Beyoncé and Mariah Carey are still making hits, the Seattle Mariners remain mediocre, and you can continue to tune into new episodes of The Simpsons on a regular basis Sunday nights during the school year.

But lots has changed, too: there are way more flavors of Cheetos than back in the “Aughts”; you never saw a radio-controlled flying drone lift off the ground vertically and soar over Elliot Bay in those days; and the Seattle Big Wheel didn’t dominate the downtown shoreline of our fair city, whereas the viaduct, may it rest in peace, did.

Jack Block park was there then and already provided its unsurpassed view of the Seattle skyline, (almost equaled, we’ve learned, however, by the vista provided from the pedestrian bridge over Harbor Island’s main thoroughfare), although its shoreline wasn’t, at that time, accessible to humans (other than those like the legendary Daniel Featherhead, who was able to fly down and up from it—just like a drone!)

Nevertheless, seventeen years later, there’s still nothing like being out on your bike, during a perfect summer evening in Seattle, with pink clouds turning orange and red to the west, drinking beer and smoking weed, telling lies and doubting claims, just as you did verging on two decades ago, before the iPhone even came out and back when people still believed the US Supreme Court was a legitimate component of our government’s famous system of “check and balances.”

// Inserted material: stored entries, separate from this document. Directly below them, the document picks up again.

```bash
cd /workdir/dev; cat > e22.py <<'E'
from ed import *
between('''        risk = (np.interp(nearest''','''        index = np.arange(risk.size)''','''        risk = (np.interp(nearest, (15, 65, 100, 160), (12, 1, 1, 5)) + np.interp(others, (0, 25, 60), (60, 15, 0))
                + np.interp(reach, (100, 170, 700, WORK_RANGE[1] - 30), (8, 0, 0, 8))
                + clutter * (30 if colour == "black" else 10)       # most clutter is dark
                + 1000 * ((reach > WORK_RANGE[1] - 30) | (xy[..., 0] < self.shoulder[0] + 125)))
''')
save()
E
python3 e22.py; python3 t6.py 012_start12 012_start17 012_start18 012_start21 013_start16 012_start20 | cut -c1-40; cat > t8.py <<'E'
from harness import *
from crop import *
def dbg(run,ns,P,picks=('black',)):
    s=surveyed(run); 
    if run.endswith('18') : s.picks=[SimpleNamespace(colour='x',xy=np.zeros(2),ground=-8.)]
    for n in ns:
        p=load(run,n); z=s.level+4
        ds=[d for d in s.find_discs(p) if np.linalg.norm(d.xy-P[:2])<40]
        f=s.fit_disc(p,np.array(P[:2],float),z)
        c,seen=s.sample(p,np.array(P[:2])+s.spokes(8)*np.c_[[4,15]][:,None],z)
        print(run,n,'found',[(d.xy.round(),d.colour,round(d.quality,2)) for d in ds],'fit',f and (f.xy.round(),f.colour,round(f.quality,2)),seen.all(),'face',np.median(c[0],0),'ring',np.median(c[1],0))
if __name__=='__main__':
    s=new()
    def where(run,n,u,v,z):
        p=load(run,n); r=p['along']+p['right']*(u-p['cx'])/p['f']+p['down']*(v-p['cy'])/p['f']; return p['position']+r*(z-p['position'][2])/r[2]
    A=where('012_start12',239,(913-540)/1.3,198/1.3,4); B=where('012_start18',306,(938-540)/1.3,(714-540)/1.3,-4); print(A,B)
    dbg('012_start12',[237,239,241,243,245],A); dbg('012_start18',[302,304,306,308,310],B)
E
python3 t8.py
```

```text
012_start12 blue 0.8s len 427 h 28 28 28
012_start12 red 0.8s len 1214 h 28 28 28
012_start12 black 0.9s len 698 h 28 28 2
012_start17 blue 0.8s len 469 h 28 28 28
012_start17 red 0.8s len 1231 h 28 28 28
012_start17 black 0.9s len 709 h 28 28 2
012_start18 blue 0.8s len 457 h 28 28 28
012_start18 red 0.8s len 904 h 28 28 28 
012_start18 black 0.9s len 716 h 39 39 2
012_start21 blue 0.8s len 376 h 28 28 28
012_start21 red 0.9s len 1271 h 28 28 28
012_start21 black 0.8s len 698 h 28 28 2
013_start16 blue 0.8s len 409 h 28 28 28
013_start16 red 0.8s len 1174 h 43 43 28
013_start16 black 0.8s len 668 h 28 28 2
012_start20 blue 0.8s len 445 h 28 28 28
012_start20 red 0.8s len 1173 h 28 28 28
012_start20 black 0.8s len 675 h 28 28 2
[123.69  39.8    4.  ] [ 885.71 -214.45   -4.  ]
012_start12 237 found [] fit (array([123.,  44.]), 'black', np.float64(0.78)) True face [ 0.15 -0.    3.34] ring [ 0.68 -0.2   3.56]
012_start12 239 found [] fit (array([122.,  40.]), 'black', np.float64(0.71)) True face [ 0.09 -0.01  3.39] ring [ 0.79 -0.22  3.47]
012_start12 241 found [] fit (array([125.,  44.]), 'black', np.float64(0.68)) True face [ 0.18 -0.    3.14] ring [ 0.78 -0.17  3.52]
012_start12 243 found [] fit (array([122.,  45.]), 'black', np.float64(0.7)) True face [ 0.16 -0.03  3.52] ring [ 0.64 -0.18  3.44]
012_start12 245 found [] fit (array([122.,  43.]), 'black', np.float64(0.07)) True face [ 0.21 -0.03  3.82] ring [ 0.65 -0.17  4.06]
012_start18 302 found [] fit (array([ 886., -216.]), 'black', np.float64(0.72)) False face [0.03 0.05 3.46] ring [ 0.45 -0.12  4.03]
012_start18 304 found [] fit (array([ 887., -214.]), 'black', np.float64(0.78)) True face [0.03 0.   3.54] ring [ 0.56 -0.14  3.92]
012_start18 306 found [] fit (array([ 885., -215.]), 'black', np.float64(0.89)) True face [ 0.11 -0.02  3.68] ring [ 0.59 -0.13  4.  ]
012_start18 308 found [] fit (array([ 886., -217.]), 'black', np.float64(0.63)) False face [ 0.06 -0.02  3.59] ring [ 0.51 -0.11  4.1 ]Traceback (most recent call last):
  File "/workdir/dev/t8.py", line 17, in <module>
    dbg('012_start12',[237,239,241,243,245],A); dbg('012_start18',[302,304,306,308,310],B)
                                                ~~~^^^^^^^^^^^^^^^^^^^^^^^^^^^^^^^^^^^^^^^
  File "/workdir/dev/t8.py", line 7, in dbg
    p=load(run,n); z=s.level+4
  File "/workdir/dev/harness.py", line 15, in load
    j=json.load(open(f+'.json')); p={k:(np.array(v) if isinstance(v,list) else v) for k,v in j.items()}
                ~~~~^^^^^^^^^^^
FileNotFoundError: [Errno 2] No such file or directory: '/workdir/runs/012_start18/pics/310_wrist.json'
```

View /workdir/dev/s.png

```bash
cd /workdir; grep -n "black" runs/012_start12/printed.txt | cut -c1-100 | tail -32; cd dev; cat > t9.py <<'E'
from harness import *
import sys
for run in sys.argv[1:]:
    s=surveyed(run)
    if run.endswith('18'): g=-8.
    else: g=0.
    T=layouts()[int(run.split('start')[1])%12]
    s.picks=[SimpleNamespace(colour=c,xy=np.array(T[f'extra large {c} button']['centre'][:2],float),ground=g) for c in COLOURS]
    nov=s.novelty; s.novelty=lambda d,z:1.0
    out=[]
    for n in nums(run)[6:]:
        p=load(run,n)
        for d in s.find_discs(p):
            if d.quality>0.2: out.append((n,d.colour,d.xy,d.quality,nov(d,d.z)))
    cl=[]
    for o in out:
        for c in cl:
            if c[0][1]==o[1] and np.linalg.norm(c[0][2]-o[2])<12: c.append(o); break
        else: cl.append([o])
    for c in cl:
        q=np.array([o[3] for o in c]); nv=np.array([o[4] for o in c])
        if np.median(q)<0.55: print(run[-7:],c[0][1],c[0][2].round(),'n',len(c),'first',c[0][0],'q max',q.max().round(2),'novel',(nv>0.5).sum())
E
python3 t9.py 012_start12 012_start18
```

I hadn’t even hit the half-century mark that first time I ever stood on the magnificent concrete platform suspended about the Superfund site, and yet now, at closer to seventy than sixty years of age, I still delight at way it vibrates when those mighty cables are shaken.

Quantum physics—or maybe just South Park—tells us that time is an illusion; past and future don’t exist, there’s only the present and my, what a gift it is!